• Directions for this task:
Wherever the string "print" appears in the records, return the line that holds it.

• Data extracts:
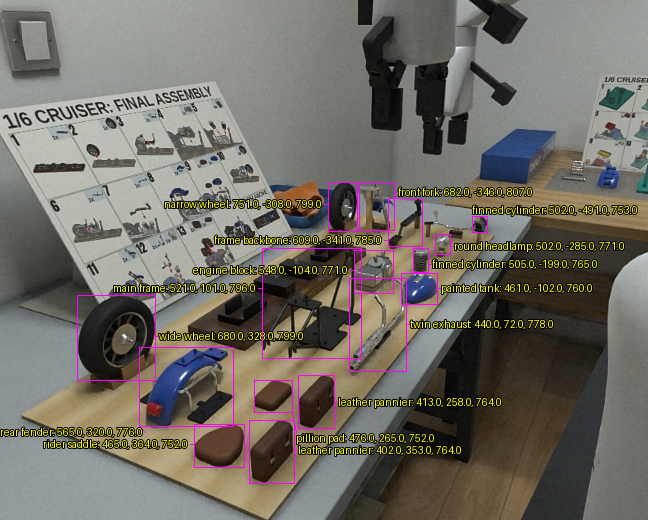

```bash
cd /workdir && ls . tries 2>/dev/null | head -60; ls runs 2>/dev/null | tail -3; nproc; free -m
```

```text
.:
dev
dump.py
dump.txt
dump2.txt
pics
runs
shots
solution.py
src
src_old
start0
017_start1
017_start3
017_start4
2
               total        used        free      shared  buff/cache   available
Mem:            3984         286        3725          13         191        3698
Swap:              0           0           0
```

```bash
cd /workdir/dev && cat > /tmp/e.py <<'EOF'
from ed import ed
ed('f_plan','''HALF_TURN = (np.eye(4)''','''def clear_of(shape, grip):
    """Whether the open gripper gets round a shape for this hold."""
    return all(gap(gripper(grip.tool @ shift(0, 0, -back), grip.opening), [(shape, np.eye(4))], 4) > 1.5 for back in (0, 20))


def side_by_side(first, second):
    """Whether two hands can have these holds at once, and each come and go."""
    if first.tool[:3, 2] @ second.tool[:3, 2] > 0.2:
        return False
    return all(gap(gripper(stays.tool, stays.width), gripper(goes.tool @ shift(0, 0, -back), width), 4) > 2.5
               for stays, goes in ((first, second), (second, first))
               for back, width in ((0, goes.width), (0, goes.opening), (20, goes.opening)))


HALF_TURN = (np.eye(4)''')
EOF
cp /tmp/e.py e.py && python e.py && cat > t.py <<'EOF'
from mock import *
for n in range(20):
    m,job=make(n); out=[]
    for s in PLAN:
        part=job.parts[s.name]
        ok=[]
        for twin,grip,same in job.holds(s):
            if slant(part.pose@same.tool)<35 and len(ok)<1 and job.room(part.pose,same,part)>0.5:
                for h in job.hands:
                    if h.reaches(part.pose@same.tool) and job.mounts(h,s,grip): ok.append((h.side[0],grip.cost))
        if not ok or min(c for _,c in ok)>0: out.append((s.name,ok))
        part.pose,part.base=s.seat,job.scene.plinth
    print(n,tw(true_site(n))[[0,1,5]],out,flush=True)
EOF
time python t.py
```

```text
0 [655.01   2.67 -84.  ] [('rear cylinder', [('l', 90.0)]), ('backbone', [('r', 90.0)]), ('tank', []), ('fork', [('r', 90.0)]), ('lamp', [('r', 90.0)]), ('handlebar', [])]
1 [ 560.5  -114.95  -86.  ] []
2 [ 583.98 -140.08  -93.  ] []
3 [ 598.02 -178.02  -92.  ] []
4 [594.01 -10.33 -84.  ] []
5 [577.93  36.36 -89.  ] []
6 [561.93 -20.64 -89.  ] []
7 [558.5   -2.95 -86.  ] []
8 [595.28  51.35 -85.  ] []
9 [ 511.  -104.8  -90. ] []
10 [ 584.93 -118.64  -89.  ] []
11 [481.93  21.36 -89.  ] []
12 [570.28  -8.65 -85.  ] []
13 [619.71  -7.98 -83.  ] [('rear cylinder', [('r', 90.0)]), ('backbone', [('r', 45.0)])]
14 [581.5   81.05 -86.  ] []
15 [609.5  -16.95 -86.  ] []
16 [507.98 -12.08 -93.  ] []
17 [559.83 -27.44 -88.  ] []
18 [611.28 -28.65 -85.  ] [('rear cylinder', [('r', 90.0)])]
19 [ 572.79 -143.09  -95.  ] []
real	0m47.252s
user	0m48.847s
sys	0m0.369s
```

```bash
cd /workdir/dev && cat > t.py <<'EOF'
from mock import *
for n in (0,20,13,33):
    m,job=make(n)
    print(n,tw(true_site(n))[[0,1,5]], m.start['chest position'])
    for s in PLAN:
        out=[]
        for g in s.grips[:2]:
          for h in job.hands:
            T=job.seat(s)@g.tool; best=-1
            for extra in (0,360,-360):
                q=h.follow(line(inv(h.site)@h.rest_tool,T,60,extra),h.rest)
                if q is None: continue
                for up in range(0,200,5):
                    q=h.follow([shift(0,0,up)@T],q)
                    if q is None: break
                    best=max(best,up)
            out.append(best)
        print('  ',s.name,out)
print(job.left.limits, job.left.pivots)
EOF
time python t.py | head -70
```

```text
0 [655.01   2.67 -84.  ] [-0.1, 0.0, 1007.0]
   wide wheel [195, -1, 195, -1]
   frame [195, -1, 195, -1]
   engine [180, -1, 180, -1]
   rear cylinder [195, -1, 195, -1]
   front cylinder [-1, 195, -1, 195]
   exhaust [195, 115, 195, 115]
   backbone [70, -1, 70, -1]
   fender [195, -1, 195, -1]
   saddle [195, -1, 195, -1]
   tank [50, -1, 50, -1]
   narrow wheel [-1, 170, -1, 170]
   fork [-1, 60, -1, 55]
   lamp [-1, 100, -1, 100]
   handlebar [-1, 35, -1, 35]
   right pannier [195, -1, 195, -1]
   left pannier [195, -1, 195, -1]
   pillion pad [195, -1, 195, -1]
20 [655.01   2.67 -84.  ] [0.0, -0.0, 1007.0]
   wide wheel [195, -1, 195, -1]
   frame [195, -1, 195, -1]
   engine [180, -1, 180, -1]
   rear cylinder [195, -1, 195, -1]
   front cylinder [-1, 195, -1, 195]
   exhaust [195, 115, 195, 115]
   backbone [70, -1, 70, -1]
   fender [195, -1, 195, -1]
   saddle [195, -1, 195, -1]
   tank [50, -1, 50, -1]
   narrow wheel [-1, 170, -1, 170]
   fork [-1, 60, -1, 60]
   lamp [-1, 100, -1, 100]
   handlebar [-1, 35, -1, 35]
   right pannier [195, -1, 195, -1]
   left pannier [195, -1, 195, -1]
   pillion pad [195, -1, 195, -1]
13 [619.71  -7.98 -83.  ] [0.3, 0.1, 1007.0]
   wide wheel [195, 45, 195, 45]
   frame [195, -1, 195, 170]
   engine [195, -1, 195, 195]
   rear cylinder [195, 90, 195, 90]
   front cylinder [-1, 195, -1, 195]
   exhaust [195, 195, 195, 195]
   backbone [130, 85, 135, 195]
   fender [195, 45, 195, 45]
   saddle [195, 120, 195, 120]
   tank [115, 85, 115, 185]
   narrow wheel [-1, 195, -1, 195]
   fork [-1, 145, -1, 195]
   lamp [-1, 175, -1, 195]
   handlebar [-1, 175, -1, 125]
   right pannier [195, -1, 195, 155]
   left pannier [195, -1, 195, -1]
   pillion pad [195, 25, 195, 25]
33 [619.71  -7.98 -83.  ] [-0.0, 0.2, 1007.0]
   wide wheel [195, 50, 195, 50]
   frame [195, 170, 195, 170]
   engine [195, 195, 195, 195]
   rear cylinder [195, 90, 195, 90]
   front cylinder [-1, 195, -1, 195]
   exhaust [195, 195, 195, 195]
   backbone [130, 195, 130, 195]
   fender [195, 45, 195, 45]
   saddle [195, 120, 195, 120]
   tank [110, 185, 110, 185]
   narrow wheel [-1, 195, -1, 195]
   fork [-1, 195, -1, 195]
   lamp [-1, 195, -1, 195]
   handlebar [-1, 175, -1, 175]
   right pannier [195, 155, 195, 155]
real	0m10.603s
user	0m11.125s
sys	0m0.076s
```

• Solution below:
    print(n,tw(true_site(n))[[0,1,5]],out,flush=True)
    print(n,tw(true_site(n))[[0,1,5]], m.start['chest position'])
        print('  ',s.name,out)
print(job.left.limits, job.left.pivots)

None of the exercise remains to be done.